It can be argued that the Roman Republic underwent a similar kind of imperial corruption. In historian Arnold Toynbee’s two-volume work, Hannibal’s Legacy, he argues that the period in which Rome fought the three Punic Wars—an era during which Rome achieved mastery of almost the entire Western Mediterranean—was ultimately calamitous for Rome because it undermined Rome’s republican habits, virtues, and character.
The Roman people, Toynbee argued, especially the independent yeoman farmers, were sent off for long periods to fight as legionaries in places like Spain and Numidia (present day Libya). Their places were taken by some two million slaves from conquered provinces who were shipped back to Italy. Huge amounts of money extracted from conquered lands poured into Italy and enriched an elite class, whose members consolidated the farms of the soldiers who were fighting abroad and forged them into large estates worked by slaves.
In time the troops overseas—whose successes had been due to the Italian virtues of hard work, independence, autonomy, and agrarianism that one sees emphasized in Virgil’s Eclogues and Georgics—became accustomed to plunder. When Carthage finally fell in 146 B.C., its population of 50,000 was enslaved, and the city was razed to its foundations. That same year the Romans looted and destroyed Corinth, the cultural capital of Greece.

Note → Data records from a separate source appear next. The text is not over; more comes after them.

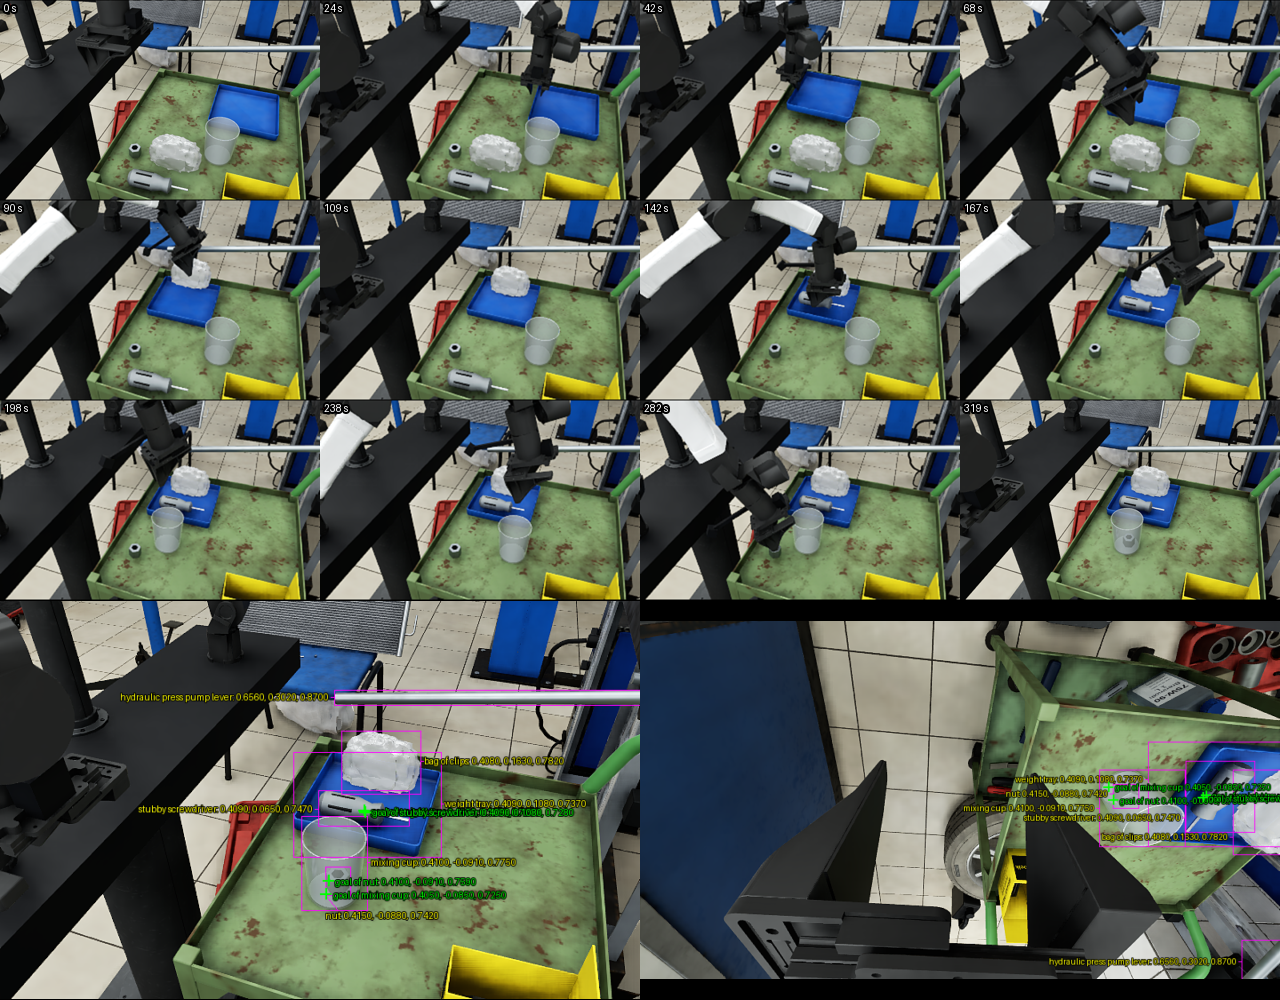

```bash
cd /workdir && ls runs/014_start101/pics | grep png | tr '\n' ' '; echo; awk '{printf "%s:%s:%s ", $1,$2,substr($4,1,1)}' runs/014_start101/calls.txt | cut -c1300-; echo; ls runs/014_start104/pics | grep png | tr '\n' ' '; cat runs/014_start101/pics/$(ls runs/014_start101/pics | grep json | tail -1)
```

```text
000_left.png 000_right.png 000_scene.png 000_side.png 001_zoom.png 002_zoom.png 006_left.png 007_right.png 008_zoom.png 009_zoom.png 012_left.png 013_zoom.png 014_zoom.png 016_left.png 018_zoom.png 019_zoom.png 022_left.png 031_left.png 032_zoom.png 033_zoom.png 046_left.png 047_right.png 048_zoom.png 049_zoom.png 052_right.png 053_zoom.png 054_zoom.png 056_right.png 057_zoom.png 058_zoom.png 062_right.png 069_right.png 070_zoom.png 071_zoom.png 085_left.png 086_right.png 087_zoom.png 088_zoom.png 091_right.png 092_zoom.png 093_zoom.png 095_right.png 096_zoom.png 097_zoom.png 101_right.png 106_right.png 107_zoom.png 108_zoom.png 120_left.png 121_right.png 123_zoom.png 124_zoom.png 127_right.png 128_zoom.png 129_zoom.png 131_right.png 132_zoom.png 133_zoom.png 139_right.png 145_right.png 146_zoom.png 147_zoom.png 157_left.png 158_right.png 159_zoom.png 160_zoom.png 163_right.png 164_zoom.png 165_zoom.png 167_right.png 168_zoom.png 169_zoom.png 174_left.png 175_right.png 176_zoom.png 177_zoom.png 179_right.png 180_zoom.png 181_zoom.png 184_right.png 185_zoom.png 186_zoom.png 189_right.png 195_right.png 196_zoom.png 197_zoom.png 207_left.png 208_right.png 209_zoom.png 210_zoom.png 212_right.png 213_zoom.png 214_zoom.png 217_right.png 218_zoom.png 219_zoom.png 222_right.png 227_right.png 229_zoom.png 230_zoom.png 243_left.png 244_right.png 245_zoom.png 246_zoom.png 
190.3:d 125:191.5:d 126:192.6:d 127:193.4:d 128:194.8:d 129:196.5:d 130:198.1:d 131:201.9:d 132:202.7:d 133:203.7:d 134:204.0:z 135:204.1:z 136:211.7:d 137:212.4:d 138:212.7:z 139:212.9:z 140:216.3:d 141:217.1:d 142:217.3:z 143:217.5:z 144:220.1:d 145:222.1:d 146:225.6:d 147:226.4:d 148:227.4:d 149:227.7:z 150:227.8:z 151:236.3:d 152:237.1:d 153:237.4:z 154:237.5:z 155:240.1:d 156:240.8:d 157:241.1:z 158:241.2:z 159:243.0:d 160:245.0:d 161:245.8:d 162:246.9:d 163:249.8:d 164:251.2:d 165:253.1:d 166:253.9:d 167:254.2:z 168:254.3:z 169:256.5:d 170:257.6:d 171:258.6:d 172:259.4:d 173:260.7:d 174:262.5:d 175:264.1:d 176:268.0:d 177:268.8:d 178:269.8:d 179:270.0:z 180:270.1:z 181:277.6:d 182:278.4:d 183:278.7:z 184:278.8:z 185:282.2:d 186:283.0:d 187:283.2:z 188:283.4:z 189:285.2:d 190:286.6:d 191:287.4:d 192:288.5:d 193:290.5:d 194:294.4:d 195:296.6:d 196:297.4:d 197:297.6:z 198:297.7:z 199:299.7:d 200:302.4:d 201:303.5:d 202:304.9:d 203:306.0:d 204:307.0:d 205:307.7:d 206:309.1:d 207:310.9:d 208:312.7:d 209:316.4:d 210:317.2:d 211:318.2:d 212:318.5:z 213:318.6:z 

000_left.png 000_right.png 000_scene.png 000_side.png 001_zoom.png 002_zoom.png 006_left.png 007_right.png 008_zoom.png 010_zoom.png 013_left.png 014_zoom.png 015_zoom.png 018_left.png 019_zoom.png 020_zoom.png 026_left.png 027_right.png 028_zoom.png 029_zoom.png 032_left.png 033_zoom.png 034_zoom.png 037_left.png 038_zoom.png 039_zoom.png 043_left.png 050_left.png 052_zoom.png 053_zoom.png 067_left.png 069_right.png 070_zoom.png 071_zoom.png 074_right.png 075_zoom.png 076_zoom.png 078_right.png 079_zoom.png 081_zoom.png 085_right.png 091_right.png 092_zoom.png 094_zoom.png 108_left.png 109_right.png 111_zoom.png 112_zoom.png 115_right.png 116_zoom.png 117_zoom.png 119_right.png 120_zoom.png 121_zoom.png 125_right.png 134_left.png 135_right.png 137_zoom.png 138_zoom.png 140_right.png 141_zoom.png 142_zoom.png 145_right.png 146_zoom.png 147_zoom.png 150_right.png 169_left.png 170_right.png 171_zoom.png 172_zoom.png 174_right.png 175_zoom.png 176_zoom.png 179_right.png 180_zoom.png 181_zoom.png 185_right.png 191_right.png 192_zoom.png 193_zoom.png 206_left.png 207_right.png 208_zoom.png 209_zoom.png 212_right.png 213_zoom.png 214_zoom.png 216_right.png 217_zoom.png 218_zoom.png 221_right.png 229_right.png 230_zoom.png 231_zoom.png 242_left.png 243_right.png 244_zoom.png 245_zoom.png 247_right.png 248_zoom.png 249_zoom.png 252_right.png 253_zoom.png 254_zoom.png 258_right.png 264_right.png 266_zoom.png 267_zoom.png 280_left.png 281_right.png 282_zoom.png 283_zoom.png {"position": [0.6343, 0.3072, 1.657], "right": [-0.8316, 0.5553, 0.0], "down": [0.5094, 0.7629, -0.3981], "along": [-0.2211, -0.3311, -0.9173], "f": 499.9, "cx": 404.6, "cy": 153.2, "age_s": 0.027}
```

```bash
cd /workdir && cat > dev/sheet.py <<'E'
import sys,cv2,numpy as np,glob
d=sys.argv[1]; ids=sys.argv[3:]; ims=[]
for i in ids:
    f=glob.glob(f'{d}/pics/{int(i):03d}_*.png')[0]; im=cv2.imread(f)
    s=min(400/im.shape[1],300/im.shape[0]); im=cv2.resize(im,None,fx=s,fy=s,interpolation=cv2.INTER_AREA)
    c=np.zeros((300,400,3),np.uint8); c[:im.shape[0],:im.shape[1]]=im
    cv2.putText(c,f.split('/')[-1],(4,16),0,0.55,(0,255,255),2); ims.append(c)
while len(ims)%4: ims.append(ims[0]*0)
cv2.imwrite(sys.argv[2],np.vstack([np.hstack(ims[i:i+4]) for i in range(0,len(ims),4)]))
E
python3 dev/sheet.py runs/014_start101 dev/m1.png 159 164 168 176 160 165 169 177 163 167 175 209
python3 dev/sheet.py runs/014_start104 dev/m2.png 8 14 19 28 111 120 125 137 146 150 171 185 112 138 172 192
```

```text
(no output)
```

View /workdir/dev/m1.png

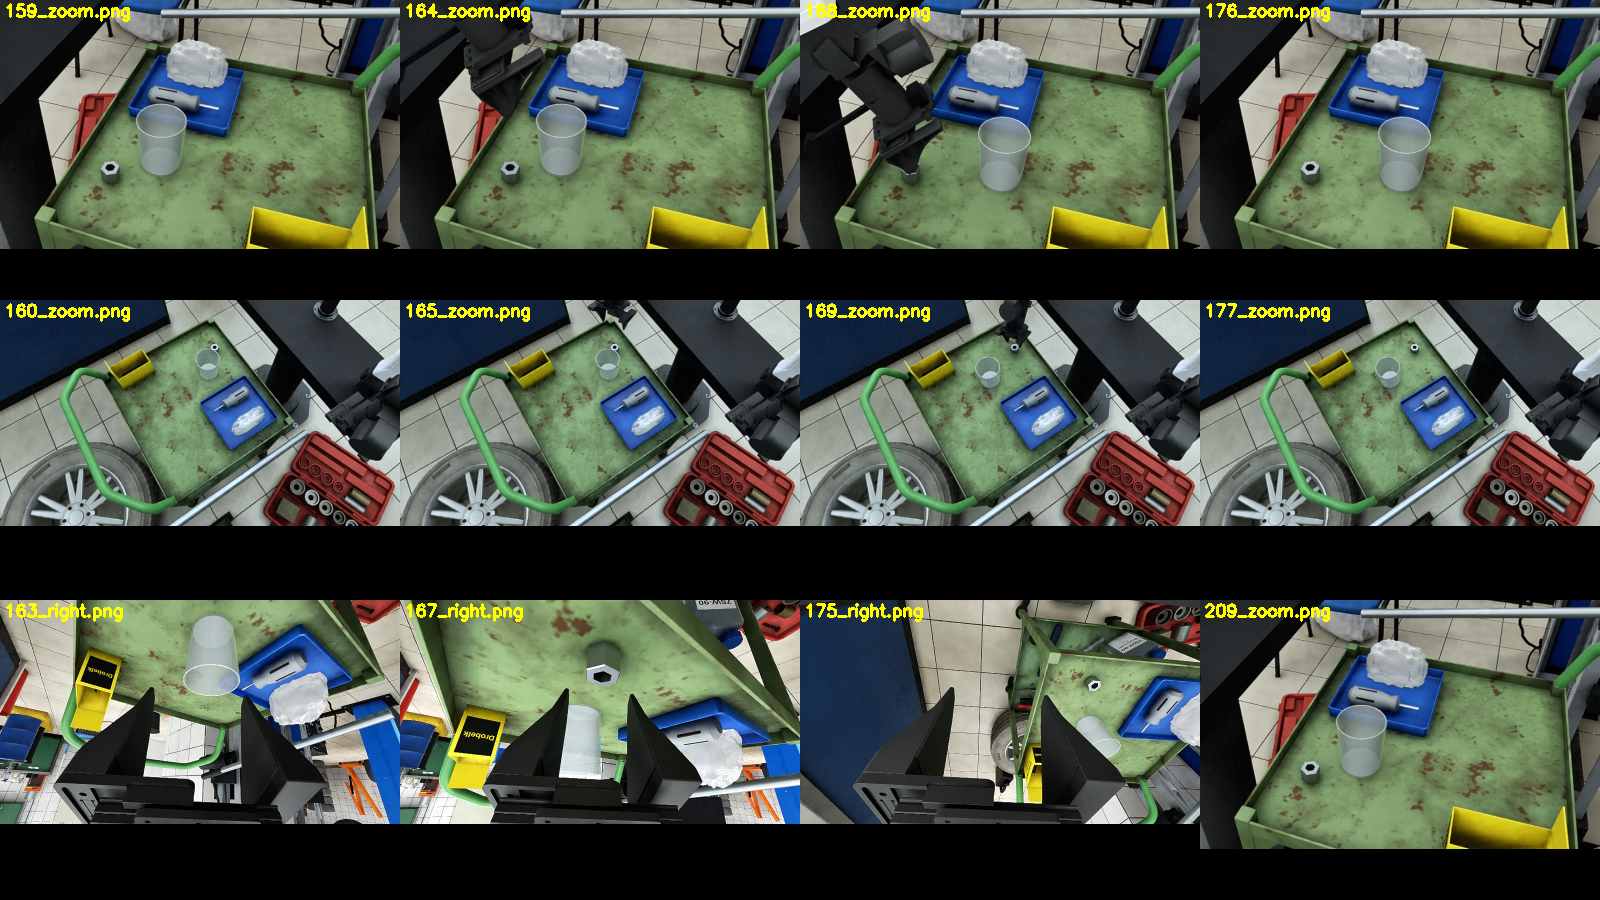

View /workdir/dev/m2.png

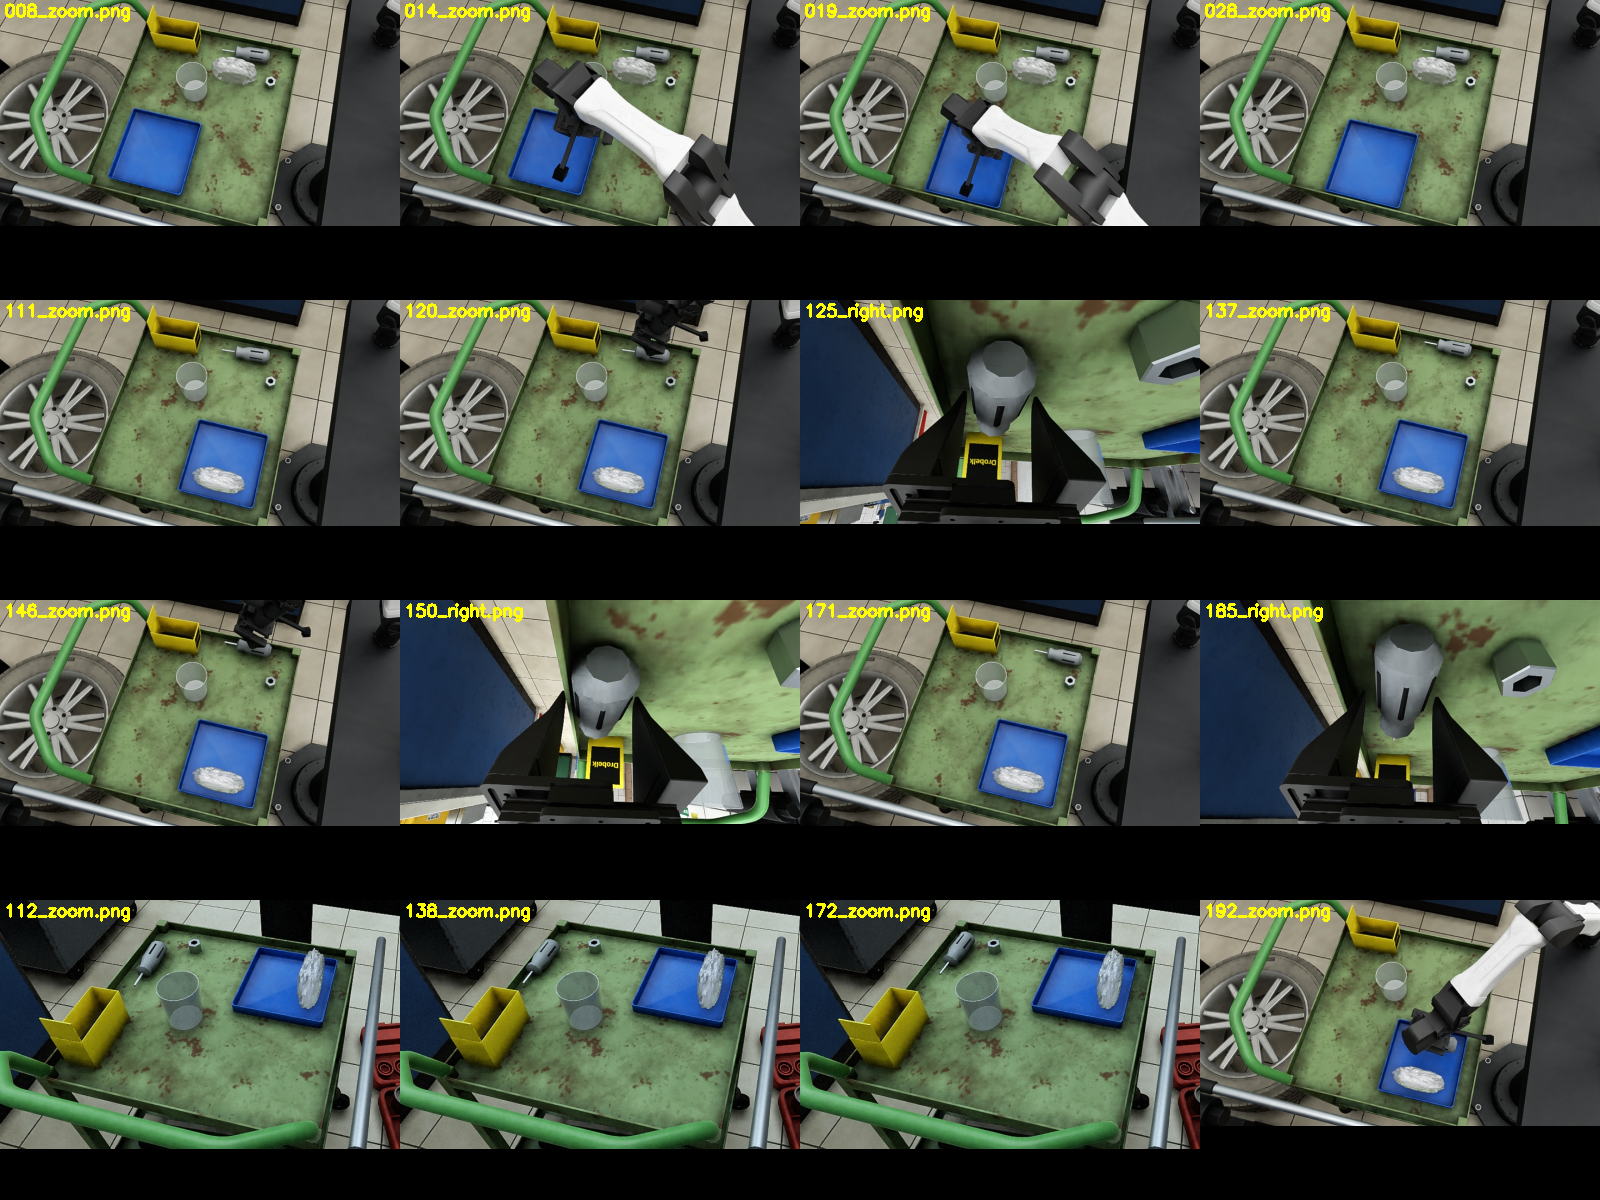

The Rome of Virgil, Catullus, the younger Cato, and Cicero was now busy obliterating defeated cities that posed little threat to Rome’s security. The success that made Rome an empire, Toynbee argued, then destroyed Rome by degrading the elements that made it great. Toynbee may not have been right in every respect, but there are certainly parts of his argument that ring true about corrupting the centre through incorporating the periphery or diluting a republic by imperial ambitions.
This might remind us also of Britain, whose empire probably reached its peak sometime between 1850 and 1860. But if we read Charles Dickens’ Bleak House, published in 1852, we see that at the heart of the empire in London, there were vast numbers of people who were in poor-houses at the same time the country was spending its resources far and wide on its great imperial civilizing mission.
Looking outward today, we can see two clear manifestations of imperialism. One is the Chinese brand. China de facto now controls 15 of the major ports in the world—ports that the Chinese have leased, rebuilt, and refashioned. The Chinese are very farsighted, so these ports are not just random acquisitions. They control the Panama Canal. They monitor the entry into the Mediterranean at Tangiers and the exit at Port Said. The two largest ports in Europe, Antwerp and Rotterdam, are in the hands of the Chinese, as are the artificial islands in the South China Sea, a gateway for 50 percent of global oceanic traffic.
In other words, the Chinese control 15 points at which, in a global crisis, they will be able to shut off trade and access to commercial goods, oil, and food, not to mention the influence they have gained over local governments. China has also invested in concessions of rare earth mining, oil, and other natural resources in Africa. And due to the naive policies of subsequent U.S. administrations, the Chinese are developing very close ties not only with Iran, but also with Saudi Arabia.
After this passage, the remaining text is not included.